# Formula for fibonacci(a+b).

Is there any general formula for fibonacci(A+B)?

I have tried to derive it , and got following results. \begin{align} &fib(a+1)=1*fib(a)+fib(a-1)\\ &fib(a+2)=2*fib(a)+fib(a-1)\\ &fib(a+3)=fib(a+2)+fib(a+1)=\!\text{(sum of above two formulas)}\!=3fib(a)+2fib(a-1)\\ &fib(a+4)=5fib(a)+3fib(a-1)\\ &\qquad\vdots\\ &fib(a+b)=fib(b+1)*fib(a)+fib(b)*fib(a-1) \end{align}

Is this formula correct or there is something wrong..?

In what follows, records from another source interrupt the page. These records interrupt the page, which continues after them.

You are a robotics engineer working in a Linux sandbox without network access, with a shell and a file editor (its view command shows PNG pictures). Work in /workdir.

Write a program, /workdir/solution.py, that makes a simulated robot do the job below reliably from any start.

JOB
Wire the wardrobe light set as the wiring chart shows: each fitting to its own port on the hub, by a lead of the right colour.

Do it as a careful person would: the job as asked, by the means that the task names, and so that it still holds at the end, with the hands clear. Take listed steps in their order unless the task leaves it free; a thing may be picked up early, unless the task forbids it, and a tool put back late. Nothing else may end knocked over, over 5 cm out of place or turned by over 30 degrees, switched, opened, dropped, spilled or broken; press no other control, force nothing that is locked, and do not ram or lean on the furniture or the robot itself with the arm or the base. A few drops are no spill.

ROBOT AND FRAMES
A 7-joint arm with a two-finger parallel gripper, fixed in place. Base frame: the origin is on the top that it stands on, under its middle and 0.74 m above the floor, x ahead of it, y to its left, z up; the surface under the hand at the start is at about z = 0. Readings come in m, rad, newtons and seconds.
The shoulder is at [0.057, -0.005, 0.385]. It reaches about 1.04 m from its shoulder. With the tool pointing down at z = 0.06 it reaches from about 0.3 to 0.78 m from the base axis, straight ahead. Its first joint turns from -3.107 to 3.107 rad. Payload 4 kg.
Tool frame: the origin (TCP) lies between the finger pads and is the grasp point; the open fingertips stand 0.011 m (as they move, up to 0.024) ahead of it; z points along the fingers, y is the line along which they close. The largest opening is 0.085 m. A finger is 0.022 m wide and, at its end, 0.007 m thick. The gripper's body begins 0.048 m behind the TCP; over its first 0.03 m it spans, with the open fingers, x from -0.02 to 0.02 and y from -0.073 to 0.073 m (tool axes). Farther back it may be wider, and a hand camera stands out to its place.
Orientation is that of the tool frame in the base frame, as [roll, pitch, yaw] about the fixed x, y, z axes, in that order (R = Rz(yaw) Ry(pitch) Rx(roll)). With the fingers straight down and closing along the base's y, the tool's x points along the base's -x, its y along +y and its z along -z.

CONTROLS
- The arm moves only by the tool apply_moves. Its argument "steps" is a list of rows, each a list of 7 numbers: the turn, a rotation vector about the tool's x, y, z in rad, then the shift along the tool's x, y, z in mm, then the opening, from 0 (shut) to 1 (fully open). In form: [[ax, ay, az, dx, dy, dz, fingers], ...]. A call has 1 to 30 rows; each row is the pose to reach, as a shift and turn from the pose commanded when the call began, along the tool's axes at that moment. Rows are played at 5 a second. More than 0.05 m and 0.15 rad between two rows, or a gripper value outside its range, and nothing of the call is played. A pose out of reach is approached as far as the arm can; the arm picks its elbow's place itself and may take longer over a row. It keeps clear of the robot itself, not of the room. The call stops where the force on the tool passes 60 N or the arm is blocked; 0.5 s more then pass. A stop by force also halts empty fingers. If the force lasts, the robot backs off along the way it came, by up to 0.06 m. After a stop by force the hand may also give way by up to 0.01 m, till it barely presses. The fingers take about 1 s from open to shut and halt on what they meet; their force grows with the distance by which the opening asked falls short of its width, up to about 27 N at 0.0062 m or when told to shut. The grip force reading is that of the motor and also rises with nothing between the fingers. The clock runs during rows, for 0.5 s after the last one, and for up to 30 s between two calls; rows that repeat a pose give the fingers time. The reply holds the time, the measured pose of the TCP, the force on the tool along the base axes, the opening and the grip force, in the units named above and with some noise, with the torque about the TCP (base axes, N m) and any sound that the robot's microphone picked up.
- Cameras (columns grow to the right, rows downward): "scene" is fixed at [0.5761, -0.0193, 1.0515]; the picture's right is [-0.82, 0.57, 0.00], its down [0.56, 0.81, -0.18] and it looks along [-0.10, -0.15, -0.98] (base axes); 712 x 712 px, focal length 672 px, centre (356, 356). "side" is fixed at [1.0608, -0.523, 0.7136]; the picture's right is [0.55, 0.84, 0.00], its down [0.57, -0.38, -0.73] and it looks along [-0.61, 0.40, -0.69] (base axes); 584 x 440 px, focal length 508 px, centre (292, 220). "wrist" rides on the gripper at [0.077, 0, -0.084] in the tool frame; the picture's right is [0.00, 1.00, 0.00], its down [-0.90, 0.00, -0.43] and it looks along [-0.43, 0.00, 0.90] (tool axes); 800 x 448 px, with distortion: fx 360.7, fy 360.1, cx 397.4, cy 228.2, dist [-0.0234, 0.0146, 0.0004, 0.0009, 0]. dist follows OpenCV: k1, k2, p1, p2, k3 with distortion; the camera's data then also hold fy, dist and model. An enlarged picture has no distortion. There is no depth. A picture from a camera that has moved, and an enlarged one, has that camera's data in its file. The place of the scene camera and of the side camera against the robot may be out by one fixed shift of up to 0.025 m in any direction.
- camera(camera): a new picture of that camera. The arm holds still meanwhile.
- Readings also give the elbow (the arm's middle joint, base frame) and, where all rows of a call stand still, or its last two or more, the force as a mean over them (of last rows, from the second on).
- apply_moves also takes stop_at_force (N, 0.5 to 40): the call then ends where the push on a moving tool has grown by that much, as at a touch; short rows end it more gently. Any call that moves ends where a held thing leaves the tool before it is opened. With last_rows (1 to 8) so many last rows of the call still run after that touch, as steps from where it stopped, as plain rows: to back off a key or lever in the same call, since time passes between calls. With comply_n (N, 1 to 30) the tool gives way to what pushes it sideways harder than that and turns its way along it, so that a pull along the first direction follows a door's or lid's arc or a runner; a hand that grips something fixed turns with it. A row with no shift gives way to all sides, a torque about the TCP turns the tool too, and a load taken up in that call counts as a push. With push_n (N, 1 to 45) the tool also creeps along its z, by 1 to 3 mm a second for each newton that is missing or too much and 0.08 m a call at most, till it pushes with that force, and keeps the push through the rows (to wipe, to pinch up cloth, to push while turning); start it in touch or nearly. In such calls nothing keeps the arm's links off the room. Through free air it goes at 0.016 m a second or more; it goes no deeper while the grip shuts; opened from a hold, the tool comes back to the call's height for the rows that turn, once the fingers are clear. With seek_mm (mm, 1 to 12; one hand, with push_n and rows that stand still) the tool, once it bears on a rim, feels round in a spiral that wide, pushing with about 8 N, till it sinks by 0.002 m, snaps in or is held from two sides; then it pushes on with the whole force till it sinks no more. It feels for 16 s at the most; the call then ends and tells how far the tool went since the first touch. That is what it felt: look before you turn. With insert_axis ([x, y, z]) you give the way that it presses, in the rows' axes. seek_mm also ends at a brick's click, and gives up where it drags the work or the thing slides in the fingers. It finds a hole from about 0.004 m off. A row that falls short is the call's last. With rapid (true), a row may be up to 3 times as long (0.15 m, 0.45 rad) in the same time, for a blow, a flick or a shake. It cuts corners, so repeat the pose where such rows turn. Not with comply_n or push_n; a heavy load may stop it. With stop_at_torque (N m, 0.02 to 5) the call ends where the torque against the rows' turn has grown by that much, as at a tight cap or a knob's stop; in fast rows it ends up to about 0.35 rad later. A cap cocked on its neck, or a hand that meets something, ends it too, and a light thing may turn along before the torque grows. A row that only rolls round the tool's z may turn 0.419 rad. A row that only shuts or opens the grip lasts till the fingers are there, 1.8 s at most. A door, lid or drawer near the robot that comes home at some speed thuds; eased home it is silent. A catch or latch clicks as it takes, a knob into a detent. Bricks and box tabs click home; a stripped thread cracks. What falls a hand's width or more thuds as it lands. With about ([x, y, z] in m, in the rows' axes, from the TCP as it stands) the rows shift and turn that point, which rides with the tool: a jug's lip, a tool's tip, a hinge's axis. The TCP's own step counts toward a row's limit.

• This is correct! You may want to peruse Wikipedia's Fibonacci page, because they have this and more: en.wikipedia.org/wiki/Fibonacci_number – Matt Groff Apr 6 '16 at 15:58
• this appears to be related to an active competition, codechef.com/APRIL16/problems/FIBQ . I note that one of your prior questions was locked because it, too, was from a codechef competition (math.stackexchange.com/questions/1686737/…). – lulu Apr 6 '16 at 16:09
• @lulu .! I am learning about properties of fibonacci numbers. Main motive of long contest is learning , you can learn lot of things . I didnot ask direct answer for that question . I just wanted to know that whatever i am doing is correct or not ...! – Winchester Allpesh Apr 6 '16 at 16:55
• Your prior question was exactly equivalent to a (then active) codechef competition problem. In neither case did you cite the contest as the source for your question. Most people here would, I think, want to hold off on answering until the competition was done. At a minimum, you should link to the ongoing contest so people can decide for themselves if they want to help. – lulu Apr 6 '16 at 17:04

This follows from the matrix formulation, which is well worth knowing and easily proved: $$\begin{pmatrix}1&1\\1&0\end{pmatrix}^n= \begin{pmatrix}F_{n+1}&F_n\\F_n&F_{n-1}\end{pmatrix}$$
Let $A=\begin{pmatrix}1&1\\1&0\end{pmatrix}$. Then $A^{a+b}=A^{a}A^b$. Just read the corresponding entries.